I am one of them. I now know, that my ex knew for three or four years while he kept fucking me bareback. We were together for sixteen years. When we separated, he kept calling me, telling me how much he still loved me and wanted to get back together. This went on for 4 1/2 years after the separation. I was wearing condoms with others, so I never worried about getting tested after he left; silly me! In the end, I started becoming really sick, but I and my doctor attributed that to clinical depression and the stresses of working in a seriously homophobic workplace, where I was being seriously harassed. At the time, I was telling my ex all this, and he still said nothing other than how much he still loved me!

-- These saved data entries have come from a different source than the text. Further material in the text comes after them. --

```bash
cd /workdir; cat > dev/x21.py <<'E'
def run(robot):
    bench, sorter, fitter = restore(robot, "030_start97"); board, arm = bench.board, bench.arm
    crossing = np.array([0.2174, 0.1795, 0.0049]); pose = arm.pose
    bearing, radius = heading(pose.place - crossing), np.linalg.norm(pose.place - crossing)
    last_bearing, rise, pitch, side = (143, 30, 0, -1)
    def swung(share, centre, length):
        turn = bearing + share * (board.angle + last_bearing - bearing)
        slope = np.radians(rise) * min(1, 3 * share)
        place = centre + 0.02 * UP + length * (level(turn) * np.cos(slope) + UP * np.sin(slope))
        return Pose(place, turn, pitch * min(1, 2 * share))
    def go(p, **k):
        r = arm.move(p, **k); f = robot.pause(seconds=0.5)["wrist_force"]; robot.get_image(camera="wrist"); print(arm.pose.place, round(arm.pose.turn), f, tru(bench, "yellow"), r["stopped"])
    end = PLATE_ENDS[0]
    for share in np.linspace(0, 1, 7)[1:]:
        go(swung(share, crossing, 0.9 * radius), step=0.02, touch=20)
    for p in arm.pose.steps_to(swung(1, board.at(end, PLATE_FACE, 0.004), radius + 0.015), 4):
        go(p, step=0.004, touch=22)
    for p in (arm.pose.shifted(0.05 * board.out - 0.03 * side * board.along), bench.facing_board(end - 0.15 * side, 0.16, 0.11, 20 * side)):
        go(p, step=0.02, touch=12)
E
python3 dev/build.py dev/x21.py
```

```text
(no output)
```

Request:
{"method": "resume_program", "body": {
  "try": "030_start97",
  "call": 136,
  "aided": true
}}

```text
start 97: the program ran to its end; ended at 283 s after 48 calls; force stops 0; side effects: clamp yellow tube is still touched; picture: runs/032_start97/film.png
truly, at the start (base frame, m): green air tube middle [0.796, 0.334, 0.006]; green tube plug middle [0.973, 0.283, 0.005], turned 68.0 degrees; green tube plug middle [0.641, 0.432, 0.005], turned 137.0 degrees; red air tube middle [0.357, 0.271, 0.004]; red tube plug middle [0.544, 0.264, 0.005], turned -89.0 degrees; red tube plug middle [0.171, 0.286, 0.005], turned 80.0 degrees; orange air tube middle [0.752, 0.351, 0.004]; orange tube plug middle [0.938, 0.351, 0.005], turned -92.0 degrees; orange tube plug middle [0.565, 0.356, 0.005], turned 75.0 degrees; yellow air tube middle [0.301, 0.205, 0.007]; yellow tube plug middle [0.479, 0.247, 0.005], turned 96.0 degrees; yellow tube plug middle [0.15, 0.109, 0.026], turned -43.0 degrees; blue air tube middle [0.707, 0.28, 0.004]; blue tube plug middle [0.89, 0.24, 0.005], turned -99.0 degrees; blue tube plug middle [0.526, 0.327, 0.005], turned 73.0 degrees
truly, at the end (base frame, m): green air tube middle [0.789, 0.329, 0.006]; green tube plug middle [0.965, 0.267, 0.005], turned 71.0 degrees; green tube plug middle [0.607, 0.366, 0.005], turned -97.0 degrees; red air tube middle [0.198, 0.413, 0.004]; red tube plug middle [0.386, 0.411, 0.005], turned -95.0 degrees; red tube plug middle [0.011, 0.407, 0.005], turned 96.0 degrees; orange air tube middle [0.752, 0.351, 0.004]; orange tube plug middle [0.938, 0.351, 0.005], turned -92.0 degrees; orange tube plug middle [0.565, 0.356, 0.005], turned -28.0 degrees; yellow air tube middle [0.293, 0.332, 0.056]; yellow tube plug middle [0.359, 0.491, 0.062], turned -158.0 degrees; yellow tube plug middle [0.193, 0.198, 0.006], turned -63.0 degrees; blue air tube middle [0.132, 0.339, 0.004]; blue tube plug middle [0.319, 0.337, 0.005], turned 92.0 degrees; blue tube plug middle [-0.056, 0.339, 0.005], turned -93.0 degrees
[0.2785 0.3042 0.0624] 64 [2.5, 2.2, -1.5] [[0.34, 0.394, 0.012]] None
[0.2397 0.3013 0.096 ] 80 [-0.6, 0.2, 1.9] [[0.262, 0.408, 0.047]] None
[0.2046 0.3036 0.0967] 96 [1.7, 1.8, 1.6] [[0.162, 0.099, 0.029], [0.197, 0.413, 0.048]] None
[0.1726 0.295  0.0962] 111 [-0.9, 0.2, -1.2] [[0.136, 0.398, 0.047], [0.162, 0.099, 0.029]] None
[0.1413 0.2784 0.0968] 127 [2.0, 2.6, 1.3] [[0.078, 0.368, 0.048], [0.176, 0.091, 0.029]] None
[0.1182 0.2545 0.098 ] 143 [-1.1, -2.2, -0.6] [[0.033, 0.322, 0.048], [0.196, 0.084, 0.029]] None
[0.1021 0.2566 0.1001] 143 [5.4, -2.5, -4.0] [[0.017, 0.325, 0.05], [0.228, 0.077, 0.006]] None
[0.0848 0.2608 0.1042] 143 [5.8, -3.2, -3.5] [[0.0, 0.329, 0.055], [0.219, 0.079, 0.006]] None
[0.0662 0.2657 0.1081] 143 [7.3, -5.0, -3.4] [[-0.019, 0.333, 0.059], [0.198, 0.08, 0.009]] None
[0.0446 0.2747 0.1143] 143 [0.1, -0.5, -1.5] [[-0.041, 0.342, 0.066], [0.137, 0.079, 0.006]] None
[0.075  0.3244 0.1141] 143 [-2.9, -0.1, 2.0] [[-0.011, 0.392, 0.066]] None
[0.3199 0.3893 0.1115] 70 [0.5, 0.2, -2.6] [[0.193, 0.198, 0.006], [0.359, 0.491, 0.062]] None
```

I have spent most of the more than a decade since unable to maintain steady employment, always making sure I know where all of the washrooms are when I am out, as I now have had serious diarrhea the whole time, and I get very little notice (yes, I have shat my pants in public many times)...

Oh, and the most important lose to me, I have serious emotional and cognitive problems due to this disease. It is anything but this wonderful freedom that all of these stories suggest!

I hope everyone is getting the points I am making!

To the person who started this thread: Please, don't be so silly? Get tested, and if you already have HIV, take care of your health. If you are still negative, please protect yourself.

Everything in life comes with a risk, and life is about making INFORMED decisions, and weighing the risks against the benefits.